Nel caso tu avessi voglia di fare tutta questa fatica devo ricordarti che le notazioni temporali inserite dopo i titoli sono funzionali all’ordine che io ho deciso di dare a questo lavoro. Se lo ricompili non dovrai tenerne conto. Il massimo sarebbe se tu provvedessi a riscrivertele a seconda del tuo ordine e della forma che darai alla materia grezza che il racconto/progetto/libro é.
Cosa dirti ancora?
Per puro autocompiacimento ti dico quali meccanismi, quali “chiavi” ho utilizzato nella stesura del racconto/progetto/libro. Tu non troverai alcun giovamento nel conoscerle. Ma se un domani il mio psicanalista dovesse leggere queste parole mal accordate, potrebbe trovarmi il guasto e, magari, ripararmi.
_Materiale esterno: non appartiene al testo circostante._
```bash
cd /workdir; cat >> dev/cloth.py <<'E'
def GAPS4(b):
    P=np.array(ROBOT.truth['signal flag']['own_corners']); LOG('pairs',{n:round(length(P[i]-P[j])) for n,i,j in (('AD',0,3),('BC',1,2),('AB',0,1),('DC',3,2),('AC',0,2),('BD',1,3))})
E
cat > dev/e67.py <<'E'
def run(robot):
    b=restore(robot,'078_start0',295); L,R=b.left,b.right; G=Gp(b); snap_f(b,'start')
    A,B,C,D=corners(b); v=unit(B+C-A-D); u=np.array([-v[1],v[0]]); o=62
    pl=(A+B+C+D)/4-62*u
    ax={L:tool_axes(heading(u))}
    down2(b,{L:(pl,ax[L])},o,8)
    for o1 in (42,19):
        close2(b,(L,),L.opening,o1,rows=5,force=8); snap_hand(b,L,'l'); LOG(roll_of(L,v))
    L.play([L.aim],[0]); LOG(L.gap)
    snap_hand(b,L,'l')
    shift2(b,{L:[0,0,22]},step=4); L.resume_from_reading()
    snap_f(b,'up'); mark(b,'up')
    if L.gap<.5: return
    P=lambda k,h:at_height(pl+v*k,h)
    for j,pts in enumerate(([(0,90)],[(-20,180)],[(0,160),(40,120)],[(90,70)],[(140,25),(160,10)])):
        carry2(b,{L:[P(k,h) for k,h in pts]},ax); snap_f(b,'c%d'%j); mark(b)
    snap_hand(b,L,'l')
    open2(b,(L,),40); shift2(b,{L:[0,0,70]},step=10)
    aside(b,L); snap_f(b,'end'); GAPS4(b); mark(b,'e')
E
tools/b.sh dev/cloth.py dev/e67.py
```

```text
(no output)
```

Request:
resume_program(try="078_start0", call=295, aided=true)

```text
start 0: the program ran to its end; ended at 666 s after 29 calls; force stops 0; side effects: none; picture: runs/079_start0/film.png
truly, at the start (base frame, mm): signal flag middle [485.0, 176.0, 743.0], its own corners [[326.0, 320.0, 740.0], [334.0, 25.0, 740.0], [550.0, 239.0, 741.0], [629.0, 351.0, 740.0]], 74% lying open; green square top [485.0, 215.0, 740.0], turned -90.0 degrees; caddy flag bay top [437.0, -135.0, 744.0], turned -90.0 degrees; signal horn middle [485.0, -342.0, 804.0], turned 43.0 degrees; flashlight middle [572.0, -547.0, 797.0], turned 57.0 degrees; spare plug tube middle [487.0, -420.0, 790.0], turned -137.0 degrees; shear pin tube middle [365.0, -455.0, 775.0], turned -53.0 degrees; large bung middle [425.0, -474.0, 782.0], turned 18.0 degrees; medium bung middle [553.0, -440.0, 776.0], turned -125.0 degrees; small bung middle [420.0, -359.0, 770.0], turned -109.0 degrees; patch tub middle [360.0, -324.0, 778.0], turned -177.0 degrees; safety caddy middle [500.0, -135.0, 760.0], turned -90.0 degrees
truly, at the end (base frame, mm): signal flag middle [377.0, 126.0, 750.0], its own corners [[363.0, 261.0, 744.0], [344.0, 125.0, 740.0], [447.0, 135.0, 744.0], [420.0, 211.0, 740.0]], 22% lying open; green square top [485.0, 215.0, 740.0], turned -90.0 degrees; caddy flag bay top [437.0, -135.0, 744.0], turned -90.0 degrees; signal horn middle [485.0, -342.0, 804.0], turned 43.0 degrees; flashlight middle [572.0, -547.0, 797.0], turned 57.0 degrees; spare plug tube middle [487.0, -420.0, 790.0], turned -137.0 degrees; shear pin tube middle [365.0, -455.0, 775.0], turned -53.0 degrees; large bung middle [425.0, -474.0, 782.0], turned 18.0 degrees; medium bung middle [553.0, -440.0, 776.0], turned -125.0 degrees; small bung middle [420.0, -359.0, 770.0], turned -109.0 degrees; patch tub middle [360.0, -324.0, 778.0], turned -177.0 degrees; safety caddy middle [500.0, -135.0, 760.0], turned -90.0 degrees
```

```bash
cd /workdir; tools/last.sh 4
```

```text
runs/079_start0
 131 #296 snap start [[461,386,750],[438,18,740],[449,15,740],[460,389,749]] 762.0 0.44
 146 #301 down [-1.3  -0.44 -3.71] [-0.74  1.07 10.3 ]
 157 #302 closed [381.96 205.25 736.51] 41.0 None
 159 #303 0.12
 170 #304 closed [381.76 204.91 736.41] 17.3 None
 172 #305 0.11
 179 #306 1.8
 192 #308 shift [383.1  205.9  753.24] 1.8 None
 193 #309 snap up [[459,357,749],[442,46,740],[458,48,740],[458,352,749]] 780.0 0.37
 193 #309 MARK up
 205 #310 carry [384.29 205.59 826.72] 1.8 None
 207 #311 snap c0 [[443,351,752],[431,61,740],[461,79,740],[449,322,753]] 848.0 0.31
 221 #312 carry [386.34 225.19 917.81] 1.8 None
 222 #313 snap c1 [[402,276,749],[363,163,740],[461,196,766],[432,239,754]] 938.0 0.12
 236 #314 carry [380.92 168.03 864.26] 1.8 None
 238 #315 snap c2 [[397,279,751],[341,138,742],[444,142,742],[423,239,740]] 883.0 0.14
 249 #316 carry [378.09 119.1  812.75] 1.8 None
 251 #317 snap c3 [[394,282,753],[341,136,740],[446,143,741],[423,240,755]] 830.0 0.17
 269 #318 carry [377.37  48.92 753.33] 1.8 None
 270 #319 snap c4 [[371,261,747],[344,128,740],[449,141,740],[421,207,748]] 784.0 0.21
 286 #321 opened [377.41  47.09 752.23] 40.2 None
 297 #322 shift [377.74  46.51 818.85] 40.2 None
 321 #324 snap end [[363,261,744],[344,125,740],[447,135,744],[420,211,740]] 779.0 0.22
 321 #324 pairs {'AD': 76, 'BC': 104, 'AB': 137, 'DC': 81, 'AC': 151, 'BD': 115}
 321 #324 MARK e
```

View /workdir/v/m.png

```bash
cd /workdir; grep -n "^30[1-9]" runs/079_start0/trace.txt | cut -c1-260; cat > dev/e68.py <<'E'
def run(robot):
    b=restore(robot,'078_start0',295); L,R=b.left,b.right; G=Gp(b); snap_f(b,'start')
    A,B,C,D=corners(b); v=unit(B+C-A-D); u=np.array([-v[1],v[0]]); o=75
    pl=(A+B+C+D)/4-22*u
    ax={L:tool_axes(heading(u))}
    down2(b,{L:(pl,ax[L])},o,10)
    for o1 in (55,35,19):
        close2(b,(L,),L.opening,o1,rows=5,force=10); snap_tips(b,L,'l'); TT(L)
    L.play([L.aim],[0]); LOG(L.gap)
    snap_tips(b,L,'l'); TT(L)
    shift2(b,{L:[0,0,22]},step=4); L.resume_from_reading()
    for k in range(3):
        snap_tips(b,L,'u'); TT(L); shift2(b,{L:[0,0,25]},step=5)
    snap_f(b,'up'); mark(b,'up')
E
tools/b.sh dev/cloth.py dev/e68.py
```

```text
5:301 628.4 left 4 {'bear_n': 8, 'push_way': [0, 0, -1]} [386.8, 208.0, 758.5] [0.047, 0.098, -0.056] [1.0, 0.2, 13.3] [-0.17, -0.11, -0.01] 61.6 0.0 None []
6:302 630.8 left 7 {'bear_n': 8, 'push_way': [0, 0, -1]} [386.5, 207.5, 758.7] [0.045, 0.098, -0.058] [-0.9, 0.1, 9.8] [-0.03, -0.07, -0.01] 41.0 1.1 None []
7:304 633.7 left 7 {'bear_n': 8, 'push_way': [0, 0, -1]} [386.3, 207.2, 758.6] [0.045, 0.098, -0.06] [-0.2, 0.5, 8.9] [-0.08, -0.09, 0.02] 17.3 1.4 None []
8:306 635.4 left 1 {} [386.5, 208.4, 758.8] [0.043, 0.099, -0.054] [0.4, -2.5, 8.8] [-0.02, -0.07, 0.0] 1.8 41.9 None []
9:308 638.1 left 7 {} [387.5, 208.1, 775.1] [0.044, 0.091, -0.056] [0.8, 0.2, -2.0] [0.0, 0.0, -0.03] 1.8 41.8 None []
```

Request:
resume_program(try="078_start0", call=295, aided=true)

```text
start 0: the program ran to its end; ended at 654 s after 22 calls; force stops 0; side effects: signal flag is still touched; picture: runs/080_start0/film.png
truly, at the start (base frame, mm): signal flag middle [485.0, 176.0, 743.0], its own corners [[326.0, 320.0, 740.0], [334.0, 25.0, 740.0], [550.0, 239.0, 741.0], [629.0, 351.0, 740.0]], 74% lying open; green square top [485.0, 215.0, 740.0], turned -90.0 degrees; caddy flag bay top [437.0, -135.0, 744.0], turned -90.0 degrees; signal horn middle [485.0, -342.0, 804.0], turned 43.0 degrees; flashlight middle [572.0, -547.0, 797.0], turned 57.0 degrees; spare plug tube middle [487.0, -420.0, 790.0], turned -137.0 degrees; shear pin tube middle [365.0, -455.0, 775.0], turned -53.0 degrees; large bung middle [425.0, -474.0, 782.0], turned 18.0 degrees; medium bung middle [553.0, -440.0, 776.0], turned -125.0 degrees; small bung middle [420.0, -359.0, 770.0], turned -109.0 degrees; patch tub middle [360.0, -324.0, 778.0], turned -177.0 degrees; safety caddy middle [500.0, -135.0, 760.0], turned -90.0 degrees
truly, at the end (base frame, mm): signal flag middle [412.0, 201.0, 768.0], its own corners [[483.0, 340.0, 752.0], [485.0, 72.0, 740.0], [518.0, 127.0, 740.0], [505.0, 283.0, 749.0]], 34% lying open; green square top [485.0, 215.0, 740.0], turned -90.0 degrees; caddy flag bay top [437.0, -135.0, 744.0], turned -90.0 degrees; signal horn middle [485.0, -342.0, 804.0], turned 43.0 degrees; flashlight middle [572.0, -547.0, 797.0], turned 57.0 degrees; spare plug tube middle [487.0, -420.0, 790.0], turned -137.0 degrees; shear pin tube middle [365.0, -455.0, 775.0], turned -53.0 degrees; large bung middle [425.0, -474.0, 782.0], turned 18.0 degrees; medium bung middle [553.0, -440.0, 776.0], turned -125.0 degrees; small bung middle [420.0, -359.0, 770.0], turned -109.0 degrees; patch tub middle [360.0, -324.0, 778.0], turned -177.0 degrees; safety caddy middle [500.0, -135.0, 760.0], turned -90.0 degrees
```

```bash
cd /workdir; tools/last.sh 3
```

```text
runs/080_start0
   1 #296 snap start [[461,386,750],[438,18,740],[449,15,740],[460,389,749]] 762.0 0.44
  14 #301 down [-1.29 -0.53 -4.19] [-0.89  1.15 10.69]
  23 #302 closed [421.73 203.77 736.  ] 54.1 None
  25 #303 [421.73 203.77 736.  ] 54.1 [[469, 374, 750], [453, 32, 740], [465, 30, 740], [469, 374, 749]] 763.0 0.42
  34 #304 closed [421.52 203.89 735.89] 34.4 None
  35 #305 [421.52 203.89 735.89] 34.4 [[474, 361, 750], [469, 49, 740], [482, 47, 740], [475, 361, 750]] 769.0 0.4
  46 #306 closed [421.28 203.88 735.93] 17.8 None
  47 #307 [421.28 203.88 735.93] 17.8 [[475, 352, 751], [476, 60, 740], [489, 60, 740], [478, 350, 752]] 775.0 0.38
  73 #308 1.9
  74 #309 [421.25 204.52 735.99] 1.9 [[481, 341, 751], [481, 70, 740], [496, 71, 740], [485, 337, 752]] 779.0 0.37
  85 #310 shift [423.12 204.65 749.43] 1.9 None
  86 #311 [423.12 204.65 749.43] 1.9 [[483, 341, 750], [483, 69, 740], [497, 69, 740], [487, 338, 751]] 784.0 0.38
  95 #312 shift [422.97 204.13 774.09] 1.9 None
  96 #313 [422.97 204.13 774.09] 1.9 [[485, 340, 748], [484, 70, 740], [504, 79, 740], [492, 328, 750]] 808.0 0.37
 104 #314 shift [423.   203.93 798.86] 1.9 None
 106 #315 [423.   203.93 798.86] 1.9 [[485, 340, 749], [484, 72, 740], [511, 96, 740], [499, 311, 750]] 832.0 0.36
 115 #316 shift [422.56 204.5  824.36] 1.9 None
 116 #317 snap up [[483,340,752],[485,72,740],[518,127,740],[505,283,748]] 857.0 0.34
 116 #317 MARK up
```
La prima chiave è stata il sistematico sabotaggio della sospensione di incredulità: tra lettore e autore si instaura un patto non scritto che recita “crederò a tutto quello che mi racconti purché scritto bene”. Io ho provato a scrivere una cosa nella quale tu non mi credi. Da provare a riuscire corre parecchia strada, lo so.
La seconda riguarda il tentativo di sottrarti ogni meccanismo di immedesimazione o di estraniazione nei riguardi dei personaggi. Sono meccanismi naturali. Tendiamo a identificarci con uno o più personaggi quando leggiamo. Ma anche quando vediamo un film. Oppure, per converso, tendiamo a vedere il personaggio come una sorta di nemesi. Lo sentiamo tanto estraneo a noi da avvertirlo odioso. Ho cercato di non permettere a nessuno dei miei personaggi di essere molto simile o troppo dissimile da te.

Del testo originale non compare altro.